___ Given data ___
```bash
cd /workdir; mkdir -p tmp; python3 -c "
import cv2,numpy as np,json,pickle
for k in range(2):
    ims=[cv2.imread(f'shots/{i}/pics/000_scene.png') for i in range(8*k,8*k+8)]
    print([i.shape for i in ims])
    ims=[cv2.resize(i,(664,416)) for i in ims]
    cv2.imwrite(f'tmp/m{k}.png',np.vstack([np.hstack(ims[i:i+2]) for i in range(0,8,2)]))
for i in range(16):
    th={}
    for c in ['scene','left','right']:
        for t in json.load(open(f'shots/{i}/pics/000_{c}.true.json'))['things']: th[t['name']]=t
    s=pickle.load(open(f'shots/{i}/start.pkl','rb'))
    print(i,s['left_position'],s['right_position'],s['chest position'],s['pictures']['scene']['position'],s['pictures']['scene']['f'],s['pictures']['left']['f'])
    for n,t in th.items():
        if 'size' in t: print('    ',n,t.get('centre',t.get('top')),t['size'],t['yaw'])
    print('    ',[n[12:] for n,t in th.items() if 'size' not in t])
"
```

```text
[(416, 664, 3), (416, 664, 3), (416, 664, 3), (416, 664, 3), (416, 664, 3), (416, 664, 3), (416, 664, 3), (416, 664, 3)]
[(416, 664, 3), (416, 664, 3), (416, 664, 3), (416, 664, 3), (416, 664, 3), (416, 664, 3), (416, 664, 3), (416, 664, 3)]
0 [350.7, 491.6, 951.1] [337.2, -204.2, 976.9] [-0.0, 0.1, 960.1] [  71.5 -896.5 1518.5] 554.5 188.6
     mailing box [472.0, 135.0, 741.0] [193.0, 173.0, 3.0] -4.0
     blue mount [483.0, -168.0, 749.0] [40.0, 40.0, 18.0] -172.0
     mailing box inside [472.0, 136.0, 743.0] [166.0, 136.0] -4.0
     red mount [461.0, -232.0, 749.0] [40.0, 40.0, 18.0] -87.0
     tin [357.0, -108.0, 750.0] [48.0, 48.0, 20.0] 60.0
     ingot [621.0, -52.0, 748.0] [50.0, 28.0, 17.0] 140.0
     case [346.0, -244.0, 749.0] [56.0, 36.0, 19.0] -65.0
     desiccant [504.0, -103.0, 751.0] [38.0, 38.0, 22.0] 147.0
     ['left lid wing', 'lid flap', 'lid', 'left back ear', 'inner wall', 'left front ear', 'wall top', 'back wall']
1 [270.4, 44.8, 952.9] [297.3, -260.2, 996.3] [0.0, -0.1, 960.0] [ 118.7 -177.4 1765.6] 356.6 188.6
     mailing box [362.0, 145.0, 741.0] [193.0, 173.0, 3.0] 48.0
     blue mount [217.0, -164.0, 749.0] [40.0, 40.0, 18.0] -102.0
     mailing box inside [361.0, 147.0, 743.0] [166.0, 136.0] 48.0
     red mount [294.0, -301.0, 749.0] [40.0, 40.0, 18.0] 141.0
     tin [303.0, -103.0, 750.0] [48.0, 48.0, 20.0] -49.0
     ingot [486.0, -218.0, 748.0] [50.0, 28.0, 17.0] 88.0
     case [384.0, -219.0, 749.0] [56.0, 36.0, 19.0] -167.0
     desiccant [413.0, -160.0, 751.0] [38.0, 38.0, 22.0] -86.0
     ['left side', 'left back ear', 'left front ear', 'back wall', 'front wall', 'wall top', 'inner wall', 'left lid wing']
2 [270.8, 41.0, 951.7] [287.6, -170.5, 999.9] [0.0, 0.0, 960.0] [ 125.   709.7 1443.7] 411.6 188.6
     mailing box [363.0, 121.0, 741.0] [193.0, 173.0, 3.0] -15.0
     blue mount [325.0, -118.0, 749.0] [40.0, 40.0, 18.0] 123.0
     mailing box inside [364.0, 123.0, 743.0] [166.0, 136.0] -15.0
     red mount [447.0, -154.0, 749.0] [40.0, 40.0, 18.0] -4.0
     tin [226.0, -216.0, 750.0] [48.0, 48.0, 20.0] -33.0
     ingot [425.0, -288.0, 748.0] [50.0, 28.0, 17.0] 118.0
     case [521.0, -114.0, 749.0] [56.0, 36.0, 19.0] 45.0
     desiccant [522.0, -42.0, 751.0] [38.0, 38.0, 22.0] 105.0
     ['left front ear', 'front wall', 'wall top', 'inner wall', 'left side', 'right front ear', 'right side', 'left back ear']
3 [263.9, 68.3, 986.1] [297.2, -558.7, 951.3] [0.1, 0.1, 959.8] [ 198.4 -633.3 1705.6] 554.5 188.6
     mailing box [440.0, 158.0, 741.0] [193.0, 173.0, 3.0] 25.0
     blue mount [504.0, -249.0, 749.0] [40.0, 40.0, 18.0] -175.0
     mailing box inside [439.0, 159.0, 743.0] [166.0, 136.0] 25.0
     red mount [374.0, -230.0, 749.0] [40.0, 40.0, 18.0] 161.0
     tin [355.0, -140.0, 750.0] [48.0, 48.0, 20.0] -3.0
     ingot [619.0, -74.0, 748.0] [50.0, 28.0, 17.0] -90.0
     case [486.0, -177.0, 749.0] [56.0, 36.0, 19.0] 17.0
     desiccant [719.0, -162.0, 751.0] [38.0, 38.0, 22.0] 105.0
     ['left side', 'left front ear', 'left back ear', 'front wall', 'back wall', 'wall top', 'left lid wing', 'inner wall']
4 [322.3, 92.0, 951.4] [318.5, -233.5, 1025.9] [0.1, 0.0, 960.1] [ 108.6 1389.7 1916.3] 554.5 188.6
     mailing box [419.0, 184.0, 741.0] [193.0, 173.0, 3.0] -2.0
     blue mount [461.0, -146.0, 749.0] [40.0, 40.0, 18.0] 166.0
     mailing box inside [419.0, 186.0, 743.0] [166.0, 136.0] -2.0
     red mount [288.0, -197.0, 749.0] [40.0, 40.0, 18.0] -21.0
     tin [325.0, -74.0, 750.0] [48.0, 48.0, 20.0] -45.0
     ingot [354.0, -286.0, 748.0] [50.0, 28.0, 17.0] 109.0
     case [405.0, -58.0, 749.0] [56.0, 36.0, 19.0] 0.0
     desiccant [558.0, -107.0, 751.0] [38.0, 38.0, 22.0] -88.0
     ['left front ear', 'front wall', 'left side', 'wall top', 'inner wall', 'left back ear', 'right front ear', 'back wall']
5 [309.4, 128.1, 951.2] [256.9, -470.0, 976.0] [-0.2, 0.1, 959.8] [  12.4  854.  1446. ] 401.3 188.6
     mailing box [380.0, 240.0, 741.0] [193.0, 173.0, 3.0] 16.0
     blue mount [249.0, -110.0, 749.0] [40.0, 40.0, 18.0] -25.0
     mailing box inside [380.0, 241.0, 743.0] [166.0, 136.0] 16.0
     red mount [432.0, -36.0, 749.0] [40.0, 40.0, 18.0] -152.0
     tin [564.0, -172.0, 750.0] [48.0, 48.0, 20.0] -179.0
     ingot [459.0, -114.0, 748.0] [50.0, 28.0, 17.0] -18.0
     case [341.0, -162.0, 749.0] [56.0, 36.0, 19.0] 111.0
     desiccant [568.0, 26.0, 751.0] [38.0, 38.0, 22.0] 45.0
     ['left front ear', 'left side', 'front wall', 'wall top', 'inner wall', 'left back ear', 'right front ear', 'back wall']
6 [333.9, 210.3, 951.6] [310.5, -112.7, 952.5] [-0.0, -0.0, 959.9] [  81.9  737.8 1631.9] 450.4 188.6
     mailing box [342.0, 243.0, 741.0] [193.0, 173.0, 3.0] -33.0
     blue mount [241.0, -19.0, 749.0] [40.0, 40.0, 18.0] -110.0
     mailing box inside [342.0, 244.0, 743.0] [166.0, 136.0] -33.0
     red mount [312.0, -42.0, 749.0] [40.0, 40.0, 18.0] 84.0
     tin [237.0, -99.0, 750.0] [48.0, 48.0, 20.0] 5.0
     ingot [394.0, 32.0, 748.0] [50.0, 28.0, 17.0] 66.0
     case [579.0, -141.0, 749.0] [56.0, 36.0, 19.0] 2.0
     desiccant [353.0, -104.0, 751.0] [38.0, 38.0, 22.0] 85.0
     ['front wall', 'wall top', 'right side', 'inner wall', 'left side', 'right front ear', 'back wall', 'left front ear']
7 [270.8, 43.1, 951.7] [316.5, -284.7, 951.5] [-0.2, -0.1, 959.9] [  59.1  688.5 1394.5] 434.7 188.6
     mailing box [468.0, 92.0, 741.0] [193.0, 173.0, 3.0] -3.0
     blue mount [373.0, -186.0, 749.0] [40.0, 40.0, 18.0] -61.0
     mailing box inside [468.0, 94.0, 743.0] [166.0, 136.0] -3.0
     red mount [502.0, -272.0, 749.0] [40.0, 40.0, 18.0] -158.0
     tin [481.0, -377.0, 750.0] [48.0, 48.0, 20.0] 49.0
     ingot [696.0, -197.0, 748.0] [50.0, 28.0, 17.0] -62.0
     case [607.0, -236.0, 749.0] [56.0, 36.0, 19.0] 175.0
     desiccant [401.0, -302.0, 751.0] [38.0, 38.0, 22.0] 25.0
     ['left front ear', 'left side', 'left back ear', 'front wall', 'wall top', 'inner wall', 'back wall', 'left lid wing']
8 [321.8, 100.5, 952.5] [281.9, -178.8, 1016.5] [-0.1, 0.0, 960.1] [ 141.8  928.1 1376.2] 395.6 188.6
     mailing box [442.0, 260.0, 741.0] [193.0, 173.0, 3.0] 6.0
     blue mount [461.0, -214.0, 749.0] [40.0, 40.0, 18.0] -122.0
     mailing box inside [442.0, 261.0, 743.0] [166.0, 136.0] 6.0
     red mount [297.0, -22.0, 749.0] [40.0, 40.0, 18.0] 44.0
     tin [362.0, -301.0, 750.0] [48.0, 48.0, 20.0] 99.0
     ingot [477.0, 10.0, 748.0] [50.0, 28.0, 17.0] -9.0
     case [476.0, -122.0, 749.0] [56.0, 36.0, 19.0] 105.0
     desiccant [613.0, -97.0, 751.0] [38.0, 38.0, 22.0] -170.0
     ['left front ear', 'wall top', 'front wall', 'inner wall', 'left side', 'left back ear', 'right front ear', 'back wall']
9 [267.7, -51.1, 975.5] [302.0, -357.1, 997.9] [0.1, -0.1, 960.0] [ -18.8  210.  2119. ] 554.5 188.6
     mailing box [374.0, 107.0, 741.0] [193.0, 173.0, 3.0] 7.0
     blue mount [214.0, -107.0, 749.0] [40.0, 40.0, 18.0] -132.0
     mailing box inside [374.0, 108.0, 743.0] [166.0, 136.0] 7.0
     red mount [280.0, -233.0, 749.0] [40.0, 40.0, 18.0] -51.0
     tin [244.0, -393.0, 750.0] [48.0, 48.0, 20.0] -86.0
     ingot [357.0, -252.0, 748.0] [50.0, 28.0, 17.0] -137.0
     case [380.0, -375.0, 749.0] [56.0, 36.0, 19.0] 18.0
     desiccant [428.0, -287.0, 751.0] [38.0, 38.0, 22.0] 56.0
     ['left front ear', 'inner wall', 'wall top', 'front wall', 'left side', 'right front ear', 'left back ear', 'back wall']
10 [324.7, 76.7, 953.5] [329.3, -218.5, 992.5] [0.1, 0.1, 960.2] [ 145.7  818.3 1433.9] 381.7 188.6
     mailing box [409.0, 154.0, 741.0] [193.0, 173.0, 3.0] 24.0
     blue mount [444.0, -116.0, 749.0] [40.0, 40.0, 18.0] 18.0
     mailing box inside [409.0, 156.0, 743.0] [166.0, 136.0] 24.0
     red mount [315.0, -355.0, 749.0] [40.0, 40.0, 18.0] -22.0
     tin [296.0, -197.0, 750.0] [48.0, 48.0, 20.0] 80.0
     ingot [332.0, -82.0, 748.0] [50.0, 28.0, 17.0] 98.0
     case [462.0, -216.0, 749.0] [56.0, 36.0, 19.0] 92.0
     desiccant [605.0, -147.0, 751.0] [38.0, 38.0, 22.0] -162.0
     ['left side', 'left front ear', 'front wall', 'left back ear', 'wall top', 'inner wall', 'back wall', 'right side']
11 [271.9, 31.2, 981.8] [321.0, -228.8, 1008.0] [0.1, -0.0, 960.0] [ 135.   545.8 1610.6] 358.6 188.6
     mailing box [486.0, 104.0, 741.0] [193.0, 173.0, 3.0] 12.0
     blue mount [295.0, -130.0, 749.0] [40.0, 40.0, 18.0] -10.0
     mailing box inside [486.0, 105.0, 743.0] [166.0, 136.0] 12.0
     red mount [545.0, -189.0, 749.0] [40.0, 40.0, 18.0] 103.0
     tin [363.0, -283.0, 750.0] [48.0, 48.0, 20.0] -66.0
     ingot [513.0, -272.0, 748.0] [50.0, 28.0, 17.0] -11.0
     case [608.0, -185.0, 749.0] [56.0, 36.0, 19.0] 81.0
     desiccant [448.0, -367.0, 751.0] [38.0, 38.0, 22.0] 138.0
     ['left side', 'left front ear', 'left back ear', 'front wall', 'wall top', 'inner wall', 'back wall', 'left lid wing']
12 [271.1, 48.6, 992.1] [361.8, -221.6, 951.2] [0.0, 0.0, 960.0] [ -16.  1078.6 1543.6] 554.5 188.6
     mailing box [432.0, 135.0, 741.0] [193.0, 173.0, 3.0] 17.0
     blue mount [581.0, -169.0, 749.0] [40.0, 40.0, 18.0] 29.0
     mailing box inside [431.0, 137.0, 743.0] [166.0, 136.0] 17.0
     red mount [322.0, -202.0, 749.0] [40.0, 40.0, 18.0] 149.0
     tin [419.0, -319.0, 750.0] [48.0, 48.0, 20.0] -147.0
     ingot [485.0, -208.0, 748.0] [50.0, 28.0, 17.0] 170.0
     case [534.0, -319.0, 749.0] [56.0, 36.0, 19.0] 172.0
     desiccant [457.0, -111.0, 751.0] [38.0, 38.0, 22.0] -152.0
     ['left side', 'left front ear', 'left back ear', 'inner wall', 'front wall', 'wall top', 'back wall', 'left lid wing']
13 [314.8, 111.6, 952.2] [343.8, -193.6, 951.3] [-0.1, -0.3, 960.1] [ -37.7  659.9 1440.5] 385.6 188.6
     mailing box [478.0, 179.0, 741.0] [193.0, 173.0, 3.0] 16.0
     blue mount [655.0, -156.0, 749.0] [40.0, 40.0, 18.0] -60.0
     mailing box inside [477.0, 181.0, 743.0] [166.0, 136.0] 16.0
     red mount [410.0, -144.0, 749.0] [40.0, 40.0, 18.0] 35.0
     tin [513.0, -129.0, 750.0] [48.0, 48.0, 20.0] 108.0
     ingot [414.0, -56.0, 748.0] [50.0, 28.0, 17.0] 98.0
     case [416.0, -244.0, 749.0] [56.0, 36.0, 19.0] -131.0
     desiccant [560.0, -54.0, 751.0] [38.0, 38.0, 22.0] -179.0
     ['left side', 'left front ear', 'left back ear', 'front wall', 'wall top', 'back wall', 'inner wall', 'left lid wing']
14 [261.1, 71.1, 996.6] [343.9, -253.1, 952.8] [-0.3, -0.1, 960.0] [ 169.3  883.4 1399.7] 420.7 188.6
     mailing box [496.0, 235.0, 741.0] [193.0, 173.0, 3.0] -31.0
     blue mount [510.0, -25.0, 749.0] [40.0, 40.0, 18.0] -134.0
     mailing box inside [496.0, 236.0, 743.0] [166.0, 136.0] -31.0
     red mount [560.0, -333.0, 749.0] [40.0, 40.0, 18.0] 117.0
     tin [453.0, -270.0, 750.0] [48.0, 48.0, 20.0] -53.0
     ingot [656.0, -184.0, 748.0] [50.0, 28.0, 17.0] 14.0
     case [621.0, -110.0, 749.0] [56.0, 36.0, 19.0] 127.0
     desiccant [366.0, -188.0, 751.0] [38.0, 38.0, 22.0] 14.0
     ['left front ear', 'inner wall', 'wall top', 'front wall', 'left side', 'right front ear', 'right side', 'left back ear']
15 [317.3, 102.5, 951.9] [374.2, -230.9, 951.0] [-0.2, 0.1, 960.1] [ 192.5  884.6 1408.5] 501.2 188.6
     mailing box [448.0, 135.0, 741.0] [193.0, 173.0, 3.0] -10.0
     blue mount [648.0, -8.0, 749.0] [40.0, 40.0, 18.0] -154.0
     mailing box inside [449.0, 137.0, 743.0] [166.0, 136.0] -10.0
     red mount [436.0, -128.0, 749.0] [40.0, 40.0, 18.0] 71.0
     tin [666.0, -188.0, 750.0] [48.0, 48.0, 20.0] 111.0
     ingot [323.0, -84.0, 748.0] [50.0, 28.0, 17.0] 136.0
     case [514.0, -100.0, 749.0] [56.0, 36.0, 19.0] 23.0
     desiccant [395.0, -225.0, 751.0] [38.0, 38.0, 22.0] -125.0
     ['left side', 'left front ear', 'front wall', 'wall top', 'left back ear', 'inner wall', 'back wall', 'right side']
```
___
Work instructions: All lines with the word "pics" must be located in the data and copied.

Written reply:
    ims=[cv2.imread(f'shots/{i}/pics/000_scene.png') for i in range(8*k,8*k+8)]
        for t in json.load(open(f'shots/{i}/pics/000_{c}.true.json'))['things']: th[t['name']]=t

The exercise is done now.